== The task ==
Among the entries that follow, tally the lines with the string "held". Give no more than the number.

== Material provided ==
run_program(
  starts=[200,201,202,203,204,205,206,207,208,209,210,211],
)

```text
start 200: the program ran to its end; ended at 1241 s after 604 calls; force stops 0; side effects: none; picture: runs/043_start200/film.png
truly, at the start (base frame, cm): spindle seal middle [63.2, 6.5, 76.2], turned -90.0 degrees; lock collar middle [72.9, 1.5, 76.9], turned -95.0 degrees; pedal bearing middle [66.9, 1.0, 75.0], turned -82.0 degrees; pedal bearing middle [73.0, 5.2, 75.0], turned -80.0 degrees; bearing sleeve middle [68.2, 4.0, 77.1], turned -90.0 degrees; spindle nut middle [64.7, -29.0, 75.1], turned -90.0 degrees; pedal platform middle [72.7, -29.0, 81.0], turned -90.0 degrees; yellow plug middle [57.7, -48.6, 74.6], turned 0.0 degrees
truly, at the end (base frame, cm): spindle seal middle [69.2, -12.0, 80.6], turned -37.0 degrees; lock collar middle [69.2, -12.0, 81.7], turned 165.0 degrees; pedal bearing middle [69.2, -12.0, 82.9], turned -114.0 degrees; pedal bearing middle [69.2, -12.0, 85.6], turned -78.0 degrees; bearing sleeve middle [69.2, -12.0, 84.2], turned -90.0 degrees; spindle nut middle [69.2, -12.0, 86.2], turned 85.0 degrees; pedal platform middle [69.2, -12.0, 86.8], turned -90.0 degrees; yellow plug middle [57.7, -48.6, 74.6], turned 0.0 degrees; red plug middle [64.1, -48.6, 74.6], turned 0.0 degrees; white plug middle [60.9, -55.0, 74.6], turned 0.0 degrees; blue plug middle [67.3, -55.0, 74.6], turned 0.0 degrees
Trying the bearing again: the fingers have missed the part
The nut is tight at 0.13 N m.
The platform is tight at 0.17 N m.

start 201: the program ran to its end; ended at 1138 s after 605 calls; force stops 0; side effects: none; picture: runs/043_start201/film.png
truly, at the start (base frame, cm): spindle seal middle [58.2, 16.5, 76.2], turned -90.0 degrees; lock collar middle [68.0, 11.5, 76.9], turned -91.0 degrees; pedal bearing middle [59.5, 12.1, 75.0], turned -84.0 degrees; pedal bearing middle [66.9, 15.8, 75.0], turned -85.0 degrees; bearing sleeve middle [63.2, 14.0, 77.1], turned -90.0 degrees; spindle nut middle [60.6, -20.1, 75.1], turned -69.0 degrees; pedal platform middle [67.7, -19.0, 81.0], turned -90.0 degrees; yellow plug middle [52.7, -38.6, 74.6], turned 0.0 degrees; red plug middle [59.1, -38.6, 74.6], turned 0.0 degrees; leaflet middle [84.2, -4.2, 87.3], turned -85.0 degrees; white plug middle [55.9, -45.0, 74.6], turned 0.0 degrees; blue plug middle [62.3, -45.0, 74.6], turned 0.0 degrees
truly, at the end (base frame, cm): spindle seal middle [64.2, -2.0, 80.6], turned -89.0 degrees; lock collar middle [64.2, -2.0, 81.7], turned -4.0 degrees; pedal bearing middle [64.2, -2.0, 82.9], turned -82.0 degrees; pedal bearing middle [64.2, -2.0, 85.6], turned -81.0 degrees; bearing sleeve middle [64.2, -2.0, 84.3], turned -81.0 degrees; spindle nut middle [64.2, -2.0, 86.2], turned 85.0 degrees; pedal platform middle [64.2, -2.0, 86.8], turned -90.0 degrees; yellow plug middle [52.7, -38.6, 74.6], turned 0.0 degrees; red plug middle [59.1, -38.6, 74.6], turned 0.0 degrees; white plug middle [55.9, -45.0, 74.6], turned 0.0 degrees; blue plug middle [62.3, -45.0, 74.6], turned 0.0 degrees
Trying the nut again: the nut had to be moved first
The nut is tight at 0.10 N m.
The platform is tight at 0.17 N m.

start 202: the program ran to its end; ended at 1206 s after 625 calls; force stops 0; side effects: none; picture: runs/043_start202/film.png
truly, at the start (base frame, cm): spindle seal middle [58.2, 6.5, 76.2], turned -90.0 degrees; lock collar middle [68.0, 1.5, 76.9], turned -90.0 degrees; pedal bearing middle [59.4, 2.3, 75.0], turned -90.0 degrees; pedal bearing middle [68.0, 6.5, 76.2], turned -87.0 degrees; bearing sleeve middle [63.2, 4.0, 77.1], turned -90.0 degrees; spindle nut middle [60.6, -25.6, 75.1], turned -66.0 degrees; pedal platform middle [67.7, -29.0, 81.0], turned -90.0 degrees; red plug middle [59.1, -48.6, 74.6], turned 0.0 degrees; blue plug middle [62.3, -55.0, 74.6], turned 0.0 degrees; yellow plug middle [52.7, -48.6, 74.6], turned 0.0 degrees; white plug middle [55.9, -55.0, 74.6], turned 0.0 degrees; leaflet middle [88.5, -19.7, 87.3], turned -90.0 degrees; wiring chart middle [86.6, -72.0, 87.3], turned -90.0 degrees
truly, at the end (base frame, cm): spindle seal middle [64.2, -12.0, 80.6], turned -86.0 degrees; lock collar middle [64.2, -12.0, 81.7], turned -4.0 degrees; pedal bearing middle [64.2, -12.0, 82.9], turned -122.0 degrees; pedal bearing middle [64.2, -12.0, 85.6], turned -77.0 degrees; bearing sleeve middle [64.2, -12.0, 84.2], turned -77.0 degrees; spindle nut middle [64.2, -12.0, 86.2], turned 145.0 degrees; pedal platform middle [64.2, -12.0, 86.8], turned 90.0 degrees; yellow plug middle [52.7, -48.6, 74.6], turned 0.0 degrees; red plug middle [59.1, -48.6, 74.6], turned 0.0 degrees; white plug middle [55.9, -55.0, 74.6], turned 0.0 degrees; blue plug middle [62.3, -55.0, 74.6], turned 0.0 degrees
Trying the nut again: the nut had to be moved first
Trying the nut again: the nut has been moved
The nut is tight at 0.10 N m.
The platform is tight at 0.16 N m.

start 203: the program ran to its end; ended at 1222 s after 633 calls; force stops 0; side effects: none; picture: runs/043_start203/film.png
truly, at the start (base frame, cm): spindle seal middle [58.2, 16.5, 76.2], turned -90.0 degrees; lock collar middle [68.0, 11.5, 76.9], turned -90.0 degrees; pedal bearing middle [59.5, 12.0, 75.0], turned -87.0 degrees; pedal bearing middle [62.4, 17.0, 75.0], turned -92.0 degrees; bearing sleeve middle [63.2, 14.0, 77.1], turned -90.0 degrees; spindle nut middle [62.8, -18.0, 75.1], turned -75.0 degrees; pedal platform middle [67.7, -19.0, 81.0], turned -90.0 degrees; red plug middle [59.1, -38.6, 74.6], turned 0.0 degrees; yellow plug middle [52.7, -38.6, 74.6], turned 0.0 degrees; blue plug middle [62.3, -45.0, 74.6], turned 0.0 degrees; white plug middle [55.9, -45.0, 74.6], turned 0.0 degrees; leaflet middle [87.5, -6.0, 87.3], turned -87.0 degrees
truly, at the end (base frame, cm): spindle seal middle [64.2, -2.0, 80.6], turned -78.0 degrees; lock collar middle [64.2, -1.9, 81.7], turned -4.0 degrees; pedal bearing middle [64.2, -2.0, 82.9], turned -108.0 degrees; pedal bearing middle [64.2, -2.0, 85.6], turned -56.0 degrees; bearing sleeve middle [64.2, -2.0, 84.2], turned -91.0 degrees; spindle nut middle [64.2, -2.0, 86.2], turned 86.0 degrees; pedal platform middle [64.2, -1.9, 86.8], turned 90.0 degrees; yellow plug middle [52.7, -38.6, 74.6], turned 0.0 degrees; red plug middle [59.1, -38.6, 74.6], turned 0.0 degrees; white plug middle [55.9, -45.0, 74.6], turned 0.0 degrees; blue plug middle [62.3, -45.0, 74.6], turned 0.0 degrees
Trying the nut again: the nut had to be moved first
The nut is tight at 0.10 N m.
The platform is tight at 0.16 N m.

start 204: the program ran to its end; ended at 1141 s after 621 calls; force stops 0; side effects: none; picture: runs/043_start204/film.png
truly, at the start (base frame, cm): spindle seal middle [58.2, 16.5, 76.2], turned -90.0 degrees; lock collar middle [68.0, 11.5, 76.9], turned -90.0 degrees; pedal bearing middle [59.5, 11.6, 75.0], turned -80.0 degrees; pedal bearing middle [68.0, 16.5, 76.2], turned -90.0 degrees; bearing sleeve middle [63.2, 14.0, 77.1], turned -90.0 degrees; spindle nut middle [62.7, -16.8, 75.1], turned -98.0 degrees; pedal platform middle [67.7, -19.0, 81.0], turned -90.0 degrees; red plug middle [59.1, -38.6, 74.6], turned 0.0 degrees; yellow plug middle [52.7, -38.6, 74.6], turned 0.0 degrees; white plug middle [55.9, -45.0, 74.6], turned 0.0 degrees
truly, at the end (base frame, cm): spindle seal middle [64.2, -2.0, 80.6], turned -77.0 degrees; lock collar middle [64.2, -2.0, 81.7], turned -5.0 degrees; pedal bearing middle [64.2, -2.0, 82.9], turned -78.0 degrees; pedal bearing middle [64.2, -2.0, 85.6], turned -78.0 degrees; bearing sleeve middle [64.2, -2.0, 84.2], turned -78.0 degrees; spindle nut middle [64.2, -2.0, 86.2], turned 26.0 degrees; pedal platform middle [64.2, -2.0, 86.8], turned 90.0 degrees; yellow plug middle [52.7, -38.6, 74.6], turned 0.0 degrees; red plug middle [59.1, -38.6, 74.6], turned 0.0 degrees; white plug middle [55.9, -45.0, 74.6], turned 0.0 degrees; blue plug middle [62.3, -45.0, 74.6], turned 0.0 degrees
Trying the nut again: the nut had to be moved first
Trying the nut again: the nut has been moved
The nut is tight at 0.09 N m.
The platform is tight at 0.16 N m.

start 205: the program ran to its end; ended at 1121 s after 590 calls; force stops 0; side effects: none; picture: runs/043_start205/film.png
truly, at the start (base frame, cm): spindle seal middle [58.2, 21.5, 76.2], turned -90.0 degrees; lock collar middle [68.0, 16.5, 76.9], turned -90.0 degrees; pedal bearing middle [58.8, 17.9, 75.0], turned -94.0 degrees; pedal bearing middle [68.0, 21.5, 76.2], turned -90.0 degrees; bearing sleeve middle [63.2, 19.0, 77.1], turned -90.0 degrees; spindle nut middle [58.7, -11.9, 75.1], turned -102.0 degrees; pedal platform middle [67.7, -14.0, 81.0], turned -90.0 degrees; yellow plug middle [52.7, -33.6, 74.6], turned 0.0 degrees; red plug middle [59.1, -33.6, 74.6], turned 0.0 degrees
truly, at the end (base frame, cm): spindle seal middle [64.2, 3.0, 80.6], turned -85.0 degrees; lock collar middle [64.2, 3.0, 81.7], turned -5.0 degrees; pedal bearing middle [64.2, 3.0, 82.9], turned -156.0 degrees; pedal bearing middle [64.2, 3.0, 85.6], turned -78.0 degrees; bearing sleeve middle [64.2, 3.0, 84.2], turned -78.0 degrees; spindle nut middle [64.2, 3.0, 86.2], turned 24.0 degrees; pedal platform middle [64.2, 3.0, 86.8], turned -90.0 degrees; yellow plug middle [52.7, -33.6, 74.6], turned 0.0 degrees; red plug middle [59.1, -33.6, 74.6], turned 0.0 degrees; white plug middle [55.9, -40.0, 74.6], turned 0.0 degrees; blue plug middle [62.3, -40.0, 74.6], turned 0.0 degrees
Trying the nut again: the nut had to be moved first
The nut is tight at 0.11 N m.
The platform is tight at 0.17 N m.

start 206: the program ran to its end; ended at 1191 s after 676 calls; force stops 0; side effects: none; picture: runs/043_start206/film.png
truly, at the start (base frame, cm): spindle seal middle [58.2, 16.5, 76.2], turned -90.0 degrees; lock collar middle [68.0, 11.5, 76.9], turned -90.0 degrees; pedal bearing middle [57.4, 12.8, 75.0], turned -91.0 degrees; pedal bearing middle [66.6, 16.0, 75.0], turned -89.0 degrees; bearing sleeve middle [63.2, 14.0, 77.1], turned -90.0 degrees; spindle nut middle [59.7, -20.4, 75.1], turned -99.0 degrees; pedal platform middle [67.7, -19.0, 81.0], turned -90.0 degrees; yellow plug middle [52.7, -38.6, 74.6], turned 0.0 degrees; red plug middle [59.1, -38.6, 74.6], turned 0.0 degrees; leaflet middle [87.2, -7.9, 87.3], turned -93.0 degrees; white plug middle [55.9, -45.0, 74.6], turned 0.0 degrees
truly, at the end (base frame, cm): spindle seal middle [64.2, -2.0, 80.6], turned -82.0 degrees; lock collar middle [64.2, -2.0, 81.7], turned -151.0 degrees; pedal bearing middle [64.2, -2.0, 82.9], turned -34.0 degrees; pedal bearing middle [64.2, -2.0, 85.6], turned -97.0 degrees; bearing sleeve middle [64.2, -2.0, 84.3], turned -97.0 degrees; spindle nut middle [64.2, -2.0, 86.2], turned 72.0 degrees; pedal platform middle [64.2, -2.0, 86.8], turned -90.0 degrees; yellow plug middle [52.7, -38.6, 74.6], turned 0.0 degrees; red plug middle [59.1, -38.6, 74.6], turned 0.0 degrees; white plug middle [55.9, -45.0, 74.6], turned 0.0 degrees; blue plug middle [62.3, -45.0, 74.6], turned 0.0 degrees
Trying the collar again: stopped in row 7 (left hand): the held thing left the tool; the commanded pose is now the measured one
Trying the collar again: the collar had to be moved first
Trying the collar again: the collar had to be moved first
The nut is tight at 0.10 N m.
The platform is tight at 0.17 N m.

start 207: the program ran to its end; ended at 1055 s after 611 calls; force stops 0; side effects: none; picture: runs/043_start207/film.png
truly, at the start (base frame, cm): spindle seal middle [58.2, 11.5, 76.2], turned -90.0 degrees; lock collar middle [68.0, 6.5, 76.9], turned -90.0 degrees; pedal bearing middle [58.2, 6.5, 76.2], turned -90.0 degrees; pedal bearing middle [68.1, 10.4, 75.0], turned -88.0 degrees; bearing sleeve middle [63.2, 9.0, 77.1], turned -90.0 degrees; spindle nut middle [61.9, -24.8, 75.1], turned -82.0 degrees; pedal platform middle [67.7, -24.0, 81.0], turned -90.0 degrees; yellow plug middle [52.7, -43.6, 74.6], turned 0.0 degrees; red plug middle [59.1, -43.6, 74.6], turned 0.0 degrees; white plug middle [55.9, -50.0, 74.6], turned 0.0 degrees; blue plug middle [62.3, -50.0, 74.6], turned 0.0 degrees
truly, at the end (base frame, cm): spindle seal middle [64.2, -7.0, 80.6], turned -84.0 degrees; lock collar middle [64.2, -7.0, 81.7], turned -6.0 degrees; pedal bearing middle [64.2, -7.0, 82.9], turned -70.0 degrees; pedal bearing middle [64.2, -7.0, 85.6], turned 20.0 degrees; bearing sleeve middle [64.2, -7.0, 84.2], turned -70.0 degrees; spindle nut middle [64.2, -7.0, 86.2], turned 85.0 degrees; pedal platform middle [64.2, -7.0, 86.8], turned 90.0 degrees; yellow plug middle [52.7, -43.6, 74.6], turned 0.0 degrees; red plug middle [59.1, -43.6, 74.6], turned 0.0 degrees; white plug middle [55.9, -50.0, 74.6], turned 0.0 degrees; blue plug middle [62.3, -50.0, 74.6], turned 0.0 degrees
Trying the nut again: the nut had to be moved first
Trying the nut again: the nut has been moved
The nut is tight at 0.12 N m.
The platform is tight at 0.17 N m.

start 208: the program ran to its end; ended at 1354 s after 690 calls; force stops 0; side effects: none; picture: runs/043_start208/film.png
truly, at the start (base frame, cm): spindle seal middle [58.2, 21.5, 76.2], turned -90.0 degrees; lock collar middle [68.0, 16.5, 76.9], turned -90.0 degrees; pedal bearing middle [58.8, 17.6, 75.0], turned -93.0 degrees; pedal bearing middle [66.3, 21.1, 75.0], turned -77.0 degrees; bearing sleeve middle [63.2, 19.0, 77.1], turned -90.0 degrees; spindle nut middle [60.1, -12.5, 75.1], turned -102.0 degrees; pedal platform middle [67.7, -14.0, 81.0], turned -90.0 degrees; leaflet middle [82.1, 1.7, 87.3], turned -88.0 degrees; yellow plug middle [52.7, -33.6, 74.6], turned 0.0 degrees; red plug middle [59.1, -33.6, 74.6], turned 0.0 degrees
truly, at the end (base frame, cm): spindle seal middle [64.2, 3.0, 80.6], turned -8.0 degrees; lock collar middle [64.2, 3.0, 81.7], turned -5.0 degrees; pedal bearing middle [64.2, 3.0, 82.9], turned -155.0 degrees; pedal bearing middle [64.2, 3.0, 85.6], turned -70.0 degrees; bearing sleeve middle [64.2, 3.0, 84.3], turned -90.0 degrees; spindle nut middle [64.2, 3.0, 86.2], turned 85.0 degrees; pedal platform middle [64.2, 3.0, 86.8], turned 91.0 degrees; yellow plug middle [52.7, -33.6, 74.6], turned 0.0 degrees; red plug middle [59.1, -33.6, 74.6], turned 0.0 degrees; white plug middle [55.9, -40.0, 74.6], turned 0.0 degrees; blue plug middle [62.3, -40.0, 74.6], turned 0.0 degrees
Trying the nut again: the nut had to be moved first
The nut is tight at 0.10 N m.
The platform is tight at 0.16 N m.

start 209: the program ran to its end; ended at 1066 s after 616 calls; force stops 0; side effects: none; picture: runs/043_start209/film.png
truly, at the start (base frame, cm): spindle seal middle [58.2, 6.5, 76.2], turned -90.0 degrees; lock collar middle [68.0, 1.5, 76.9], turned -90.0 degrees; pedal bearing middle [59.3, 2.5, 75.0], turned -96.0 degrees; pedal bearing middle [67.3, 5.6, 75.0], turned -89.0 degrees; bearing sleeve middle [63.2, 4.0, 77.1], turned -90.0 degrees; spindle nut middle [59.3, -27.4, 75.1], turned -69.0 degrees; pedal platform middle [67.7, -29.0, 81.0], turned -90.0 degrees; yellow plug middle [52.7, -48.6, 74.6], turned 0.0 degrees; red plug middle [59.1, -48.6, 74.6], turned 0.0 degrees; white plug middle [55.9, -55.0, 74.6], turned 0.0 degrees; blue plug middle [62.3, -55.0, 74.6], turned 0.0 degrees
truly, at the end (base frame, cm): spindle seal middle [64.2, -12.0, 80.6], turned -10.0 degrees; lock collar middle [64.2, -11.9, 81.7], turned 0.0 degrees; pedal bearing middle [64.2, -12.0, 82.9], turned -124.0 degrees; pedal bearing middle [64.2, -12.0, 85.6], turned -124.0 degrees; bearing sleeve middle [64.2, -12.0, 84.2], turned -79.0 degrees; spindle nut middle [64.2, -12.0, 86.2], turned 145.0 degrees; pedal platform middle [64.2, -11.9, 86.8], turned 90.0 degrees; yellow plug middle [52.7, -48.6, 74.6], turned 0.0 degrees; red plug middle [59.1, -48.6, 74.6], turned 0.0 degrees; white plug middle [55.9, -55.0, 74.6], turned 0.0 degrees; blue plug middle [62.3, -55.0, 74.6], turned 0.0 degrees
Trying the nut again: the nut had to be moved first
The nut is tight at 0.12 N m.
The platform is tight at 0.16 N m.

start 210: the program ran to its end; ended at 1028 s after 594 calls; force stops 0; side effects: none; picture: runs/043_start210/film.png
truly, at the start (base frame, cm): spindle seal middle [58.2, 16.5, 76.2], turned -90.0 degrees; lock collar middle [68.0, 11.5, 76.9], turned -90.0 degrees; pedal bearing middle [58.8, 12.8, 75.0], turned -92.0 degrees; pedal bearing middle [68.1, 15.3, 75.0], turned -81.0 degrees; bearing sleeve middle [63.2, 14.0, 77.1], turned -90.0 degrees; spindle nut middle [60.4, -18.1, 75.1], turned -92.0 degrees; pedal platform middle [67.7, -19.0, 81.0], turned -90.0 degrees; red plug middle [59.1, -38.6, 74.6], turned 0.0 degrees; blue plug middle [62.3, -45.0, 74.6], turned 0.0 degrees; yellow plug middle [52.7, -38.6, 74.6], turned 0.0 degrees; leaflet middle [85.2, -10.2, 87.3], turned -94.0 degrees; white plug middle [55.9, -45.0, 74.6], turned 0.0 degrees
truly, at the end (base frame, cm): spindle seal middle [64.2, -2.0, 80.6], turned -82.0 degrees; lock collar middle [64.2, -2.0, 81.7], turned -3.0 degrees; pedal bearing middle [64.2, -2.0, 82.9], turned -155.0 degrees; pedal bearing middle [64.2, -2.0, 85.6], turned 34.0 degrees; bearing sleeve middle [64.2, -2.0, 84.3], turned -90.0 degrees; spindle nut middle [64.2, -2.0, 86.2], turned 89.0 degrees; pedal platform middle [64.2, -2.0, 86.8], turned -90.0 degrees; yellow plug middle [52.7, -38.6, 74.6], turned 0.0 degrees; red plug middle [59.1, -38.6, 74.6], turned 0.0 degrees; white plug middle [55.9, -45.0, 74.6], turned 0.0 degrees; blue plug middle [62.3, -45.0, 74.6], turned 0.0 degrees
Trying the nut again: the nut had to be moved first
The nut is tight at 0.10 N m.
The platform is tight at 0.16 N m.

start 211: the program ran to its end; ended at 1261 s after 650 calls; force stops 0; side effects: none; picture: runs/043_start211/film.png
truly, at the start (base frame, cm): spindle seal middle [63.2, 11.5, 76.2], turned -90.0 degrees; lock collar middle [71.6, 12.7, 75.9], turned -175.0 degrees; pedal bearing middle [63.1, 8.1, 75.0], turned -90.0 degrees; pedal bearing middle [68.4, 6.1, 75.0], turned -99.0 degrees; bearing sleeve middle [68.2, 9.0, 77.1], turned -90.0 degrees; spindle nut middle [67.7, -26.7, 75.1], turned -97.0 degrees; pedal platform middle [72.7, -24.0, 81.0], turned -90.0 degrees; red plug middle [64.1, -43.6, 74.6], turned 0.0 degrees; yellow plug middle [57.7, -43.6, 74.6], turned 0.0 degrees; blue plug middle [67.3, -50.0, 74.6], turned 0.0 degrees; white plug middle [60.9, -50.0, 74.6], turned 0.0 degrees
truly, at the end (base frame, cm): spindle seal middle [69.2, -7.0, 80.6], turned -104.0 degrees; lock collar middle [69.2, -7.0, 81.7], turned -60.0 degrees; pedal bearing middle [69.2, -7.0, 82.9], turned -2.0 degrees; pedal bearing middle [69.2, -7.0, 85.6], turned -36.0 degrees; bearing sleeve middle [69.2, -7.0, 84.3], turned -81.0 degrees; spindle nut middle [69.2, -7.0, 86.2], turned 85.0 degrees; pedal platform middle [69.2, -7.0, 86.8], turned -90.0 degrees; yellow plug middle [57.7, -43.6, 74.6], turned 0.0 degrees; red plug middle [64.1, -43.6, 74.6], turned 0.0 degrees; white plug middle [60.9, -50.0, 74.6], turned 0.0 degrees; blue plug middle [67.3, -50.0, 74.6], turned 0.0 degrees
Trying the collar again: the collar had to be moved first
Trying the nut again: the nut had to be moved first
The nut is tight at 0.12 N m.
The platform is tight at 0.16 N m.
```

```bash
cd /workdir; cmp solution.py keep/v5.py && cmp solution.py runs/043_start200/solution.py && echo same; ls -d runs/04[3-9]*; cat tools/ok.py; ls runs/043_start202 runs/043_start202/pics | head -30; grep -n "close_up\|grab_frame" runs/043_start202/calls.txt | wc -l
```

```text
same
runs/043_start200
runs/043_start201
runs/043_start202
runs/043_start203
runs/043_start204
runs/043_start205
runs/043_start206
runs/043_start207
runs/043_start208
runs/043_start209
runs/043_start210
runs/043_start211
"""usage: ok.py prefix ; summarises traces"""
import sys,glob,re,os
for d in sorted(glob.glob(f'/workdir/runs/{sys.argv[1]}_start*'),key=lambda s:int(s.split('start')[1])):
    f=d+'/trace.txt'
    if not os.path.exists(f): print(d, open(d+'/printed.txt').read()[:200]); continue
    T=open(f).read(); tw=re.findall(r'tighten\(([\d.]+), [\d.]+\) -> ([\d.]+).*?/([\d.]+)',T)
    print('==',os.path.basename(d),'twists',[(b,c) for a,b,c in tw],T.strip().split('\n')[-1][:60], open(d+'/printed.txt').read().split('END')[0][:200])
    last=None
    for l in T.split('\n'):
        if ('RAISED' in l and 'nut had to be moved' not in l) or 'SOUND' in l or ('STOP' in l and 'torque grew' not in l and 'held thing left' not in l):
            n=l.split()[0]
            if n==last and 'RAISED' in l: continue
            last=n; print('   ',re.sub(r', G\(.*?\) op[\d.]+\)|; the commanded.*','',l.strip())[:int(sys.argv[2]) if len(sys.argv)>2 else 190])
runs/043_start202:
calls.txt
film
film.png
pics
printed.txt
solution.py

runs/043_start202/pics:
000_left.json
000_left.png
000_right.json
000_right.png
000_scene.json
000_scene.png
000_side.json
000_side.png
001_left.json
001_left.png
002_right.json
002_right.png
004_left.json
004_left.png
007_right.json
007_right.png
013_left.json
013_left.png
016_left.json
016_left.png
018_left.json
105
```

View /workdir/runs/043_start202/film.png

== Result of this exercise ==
2